When he finished, he pulled on his pants and left, leaving her in pain, bleeding, bruised and traumatized. Wren never saw him again. She never wanted to and vowed that if she ever ran into the bastard, he’d experience the same violation he’d inflicted on her. She vowed. That’s where she thought she’d left the memory, but it had now come back. Some things long buried can resurface and haunt.
It is another Saturday morning and Wren’s husband is doing the best he can to try and help his wife walk through her pain and move forward. He misses the smile and vibrant spirit of the woman he married, the woman who dances in the kitchen. Lord has cooked breakfast this morning: scrambled eggs and toast that he delivers on a platter to their bed, along with some advice.
“You need to start creating again,” he tells her. “You haven’t even used the new kiln I built for you and that worries me. You were so excited about it when we started building.”
Wren abruptly replies, “I need to tell you something, Lord.” She finally tells her husband that not only has she carried the heartbreak of Raven’s disappearance, she has also been coping with the loss of a baby. Their baby.
“I didn’t tell you because I thought you might reject me if you knew I wasn’t capable of carrying a child,” she sobs. Lord holds her tightly while she tries to explain further. “And I didn’t want to tell you about the pregnancy because everyone knows the first three months are the crucial months, but baby left me after only two and a half months. It happened late one night while you were sleeping.”
Wren wipes the tears from her face but she can’t look into her husband’s eyes, afraid they are too sad. He squeezes her tighter.
“Not your fault, my love. You had your reasons for wanting to keep the news to yourself. And then, Raven’s disappearance. I love you and you’ve been through too much.” Lord holds his wife and absorbs what she’s just told him. They lost a baby. He begins to weep and pulls his wife even closer. Wren buries her head in his chest.
“We can try again,” he promises. “We will try again.”
Lord feels guilt about the Magras family curse, or at least what he was told was a curse. No one can pass this threshold. They might carry disease . An irrational thought passes through his mind: Could the curse have caused the miscarriage? He spent his whole childhood without friendship and new experiences. He never had a sleepover or a movie night with friends. No hot dog roasts around a campfire in the backyard.
Lord goes downstairs to the kitchen to fetch two Perrier waters. This cannot be the reason why Raven disappeared. This cannot be the reason my wife worries she is infertile, why our child has gone away . Lord sobs into his hands, which he wipes on a tea towel before bringing the water upstairs to his distraught wife.
Lord gives thanks that the curse didn’t apply to his wife. He’s been allowed to let Wren into his life and over the threshold into his heart. Before handing her the glass of water, Lord holds her again, as tightly as he can.

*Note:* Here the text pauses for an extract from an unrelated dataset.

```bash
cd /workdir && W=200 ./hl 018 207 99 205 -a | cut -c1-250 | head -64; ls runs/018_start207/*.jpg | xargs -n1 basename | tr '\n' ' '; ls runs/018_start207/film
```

“I love you so much,” he says. The couple sits in silence. Then, “You need to start creating again.”
At this point, Wren cannot bring herself to admit that she incorporated the baby’s remains into the last pottery piece that she did fire. It’s a beautiful flower vase that now sits where that wretched photo of his dead mother used to be displayed. Late one restless night, Wren moved the photo from the mantel into a rarely used spare room at the far end of the farmhouse. That upstairs bedroom was used as a guest room, even when Wren was a girl. She looked around the room for a suitable spot.